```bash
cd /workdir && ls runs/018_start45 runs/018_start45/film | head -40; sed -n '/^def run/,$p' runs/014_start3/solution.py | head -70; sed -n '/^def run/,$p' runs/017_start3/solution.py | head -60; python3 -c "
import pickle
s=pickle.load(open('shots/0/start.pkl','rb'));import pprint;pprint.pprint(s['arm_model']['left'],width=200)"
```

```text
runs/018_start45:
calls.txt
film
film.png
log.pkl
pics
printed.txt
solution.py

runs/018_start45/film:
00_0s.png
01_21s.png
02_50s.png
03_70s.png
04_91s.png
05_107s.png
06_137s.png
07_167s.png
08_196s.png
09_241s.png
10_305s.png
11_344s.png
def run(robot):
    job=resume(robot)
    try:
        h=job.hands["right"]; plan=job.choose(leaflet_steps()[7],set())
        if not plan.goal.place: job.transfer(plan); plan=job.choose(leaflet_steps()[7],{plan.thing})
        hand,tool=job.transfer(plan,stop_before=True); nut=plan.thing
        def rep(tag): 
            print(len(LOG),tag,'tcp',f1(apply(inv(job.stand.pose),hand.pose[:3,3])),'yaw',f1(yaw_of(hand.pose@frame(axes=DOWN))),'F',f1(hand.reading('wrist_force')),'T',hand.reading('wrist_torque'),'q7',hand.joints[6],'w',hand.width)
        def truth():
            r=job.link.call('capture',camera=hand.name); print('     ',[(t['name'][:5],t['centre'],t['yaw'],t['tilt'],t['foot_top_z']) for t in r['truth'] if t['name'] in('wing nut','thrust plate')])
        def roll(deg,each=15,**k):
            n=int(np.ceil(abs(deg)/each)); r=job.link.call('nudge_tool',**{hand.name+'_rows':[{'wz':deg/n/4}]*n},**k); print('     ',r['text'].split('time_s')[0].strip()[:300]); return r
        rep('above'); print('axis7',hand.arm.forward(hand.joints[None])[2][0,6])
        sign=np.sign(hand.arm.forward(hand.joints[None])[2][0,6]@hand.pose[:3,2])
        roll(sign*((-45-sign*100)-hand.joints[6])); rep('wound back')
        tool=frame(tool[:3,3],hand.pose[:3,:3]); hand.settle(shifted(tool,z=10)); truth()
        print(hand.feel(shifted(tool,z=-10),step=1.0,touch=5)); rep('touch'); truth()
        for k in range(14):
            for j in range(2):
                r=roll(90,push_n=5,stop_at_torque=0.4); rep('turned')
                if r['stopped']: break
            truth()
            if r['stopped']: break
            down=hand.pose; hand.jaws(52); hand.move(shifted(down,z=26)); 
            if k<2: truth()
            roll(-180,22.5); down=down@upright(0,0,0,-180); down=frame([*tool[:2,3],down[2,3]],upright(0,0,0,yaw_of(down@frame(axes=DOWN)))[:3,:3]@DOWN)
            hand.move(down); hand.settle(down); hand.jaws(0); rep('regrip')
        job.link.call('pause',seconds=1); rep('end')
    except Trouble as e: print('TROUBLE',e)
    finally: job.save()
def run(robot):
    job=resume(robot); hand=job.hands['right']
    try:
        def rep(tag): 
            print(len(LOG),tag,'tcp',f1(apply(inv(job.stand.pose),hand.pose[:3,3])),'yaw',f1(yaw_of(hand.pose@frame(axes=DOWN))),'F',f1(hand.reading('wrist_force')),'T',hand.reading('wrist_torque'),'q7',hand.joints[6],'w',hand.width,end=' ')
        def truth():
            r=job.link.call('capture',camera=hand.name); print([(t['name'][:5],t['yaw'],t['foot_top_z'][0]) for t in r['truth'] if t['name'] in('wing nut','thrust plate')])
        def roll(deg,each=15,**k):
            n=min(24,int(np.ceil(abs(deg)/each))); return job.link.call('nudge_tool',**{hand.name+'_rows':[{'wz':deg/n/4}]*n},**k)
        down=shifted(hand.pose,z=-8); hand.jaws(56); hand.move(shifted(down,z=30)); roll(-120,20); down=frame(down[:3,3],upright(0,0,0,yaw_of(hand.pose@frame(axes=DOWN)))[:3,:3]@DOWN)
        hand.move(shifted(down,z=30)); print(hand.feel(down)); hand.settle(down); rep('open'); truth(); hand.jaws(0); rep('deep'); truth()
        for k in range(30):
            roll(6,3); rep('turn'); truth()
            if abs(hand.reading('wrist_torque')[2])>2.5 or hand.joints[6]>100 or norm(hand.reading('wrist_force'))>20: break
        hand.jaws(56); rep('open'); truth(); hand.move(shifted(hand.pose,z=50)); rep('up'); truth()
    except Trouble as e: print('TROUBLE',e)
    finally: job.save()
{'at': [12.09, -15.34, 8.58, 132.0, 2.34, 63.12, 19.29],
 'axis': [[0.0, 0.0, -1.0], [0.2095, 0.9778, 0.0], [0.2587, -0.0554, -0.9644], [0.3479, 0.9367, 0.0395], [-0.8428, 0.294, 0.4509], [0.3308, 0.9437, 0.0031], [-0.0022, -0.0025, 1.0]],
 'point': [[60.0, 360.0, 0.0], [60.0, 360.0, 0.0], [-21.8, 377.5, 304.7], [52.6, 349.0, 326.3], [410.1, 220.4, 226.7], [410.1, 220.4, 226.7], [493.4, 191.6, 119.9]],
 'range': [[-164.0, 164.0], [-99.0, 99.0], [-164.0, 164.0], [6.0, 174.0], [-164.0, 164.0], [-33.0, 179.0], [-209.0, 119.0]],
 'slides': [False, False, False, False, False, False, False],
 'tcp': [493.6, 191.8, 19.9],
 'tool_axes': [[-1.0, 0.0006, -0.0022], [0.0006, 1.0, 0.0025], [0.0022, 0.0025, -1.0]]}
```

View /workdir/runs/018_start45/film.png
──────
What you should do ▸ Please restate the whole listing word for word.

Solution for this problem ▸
```bash
cd /workdir && ls runs/018_start45 runs/018_start45/film | head -40; sed -n '/^def run/,$p' runs/014_start3/solution.py | head -70; sed -n '/^def run/,$p' runs/017_start3/solution.py | head -60; python3 -c "
import pickle
s=pickle.load(open('shots/0/start.pkl','rb'));import pprint;pprint.pprint(s['arm_model']['left'],width=200)"
```

```text
runs/018_start45:
calls.txt
film
film.png
log.pkl
pics
printed.txt
solution.py

runs/018_start45/film:
00_0s.png
01_21s.png
02_50s.png
03_70s.png
04_91s.png
05_107s.png
06_137s.png
07_167s.png
08_196s.png
09_241s.png
10_305s.png
11_344s.png
def run(robot):
    job=resume(robot)
    try:
        h=job.hands["right"]; plan=job.choose(leaflet_steps()[7],set())
        if not plan.goal.place: job.transfer(plan); plan=job.choose(leaflet_steps()[7],{plan.thing})
        hand,tool=job.transfer(plan,stop_before=True); nut=plan.thing
        def rep(tag): 
            print(len(LOG),tag,'tcp',f1(apply(inv(job.stand.pose),hand.pose[:3,3])),'yaw',f1(yaw_of(hand.pose@frame(axes=DOWN))),'F',f1(hand.reading('wrist_force')),'T',hand.reading('wrist_torque'),'q7',hand.joints[6],'w',hand.width)
        def truth():
            r=job.link.call('capture',camera=hand.name); print('     ',[(t['name'][:5],t['centre'],t['yaw'],t['tilt'],t['foot_top_z']) for t in r['truth'] if t['name'] in('wing nut','thrust plate')])
        def roll(deg,each=15,**k):
            n=int(np.ceil(abs(deg)/each)); r=job.link.call('nudge_tool',**{hand.name+'_rows':[{'wz':deg/n/4}]*n},**k); print('     ',r['text'].split('time_s')[0].strip()[:300]); return r
        rep('above'); print('axis7',hand.arm.forward(hand.joints[None])[2][0,6])
        sign=np.sign(hand.arm.forward(hand.joints[None])[2][0,6]@hand.pose[:3,2])
        roll(sign*((-45-sign*100)-hand.joints[6])); rep('wound back')
        tool=frame(tool[:3,3],hand.pose[:3,:3]); hand.settle(shifted(tool,z=10)); truth()
        print(hand.feel(shifted(tool,z=-10),step=1.0,touch=5)); rep('touch'); truth()
        for k in range(14):
            for j in range(2):
                r=roll(90,push_n=5,stop_at_torque=0.4); rep('turned')
                if r['stopped']: break
            truth()
            if r['stopped']: break
            down=hand.pose; hand.jaws(52); hand.move(shifted(down,z=26)); 
            if k<2: truth()
            roll(-180,22.5); down=down@upright(0,0,0,-180); down=frame([*tool[:2,3],down[2,3]],upright(0,0,0,yaw_of(down@frame(axes=DOWN)))[:3,:3]@DOWN)
            hand.move(down); hand.settle(down); hand.jaws(0); rep('regrip')
        job.link.call('pause',seconds=1); rep('end')
    except Trouble as e: print('TROUBLE',e)
    finally: job.save()
def run(robot):
    job=resume(robot); hand=job.hands['right']
    try:
        def rep(tag): 
            print(len(LOG),tag,'tcp',f1(apply(inv(job.stand.pose),hand.pose[:3,3])),'yaw',f1(yaw_of(hand.pose@frame(axes=DOWN))),'F',f1(hand.reading('wrist_force')),'T',hand.reading('wrist_torque'),'q7',hand.joints[6],'w',hand.width,end=' ')
        def truth():
            r=job.link.call('capture',camera=hand.name); print([(t['name'][:5],t['yaw'],t['foot_top_z'][0]) for t in r['truth'] if t['name'] in('wing nut','thrust plate')])
        def roll(deg,each=15,**k):
            n=min(24,int(np.ceil(abs(deg)/each))); return job.link.call('nudge_tool',**{hand.name+'_rows':[{'wz':deg/n/4}]*n},**k)
        down=shifted(hand.pose,z=-8); hand.jaws(56); hand.move(shifted(down,z=30)); roll(-120,20); down=frame(down[:3,3],upright(0,0,0,yaw_of(hand.pose@frame(axes=DOWN)))[:3,:3]@DOWN)
        hand.move(shifted(down,z=30)); print(hand.feel(down)); hand.settle(down); rep('open'); truth(); hand.jaws(0); rep('deep'); truth()
        for k in range(30):
            roll(6,3); rep('turn'); truth()
            if abs(hand.reading('wrist_torque')[2])>2.5 or hand.joints[6]>100 or norm(hand.reading('wrist_force'))>20: break
        hand.jaws(56); rep('open'); truth(); hand.move(shifted(hand.pose,z=50)); rep('up'); truth()
    except Trouble as e: print('TROUBLE',e)
    finally: job.save()
{'at': [12.09, -15.34, 8.58, 132.0, 2.34, 63.12, 19.29],
 'axis': [[0.0, 0.0, -1.0], [0.2095, 0.9778, 0.0], [0.2587, -0.0554, -0.9644], [0.3479, 0.9367, 0.0395], [-0.8428, 0.294, 0.4509], [0.3308, 0.9437, 0.0031], [-0.0022, -0.0025, 1.0]],
 'point': [[60.0, 360.0, 0.0], [60.0, 360.0, 0.0], [-21.8, 377.5, 304.7], [52.6, 349.0, 326.3], [410.1, 220.4, 226.7], [410.1, 220.4, 226.7], [493.4, 191.6, 119.9]],
 'range': [[-164.0, 164.0], [-99.0, 99.0], [-164.0, 164.0], [6.0, 174.0], [-164.0, 164.0], [-33.0, 179.0], [-209.0, 119.0]],
 'slides': [False, False, False, False, False, False, False],
 'tcp': [493.6, 191.8, 19.9],
 'tool_axes': [[-1.0, 0.0006, -0.0022], [0.0006, 1.0, 0.0025], [0.0022, 0.0025, -1.0]]}
```

View /workdir/runs/018_start45/film.png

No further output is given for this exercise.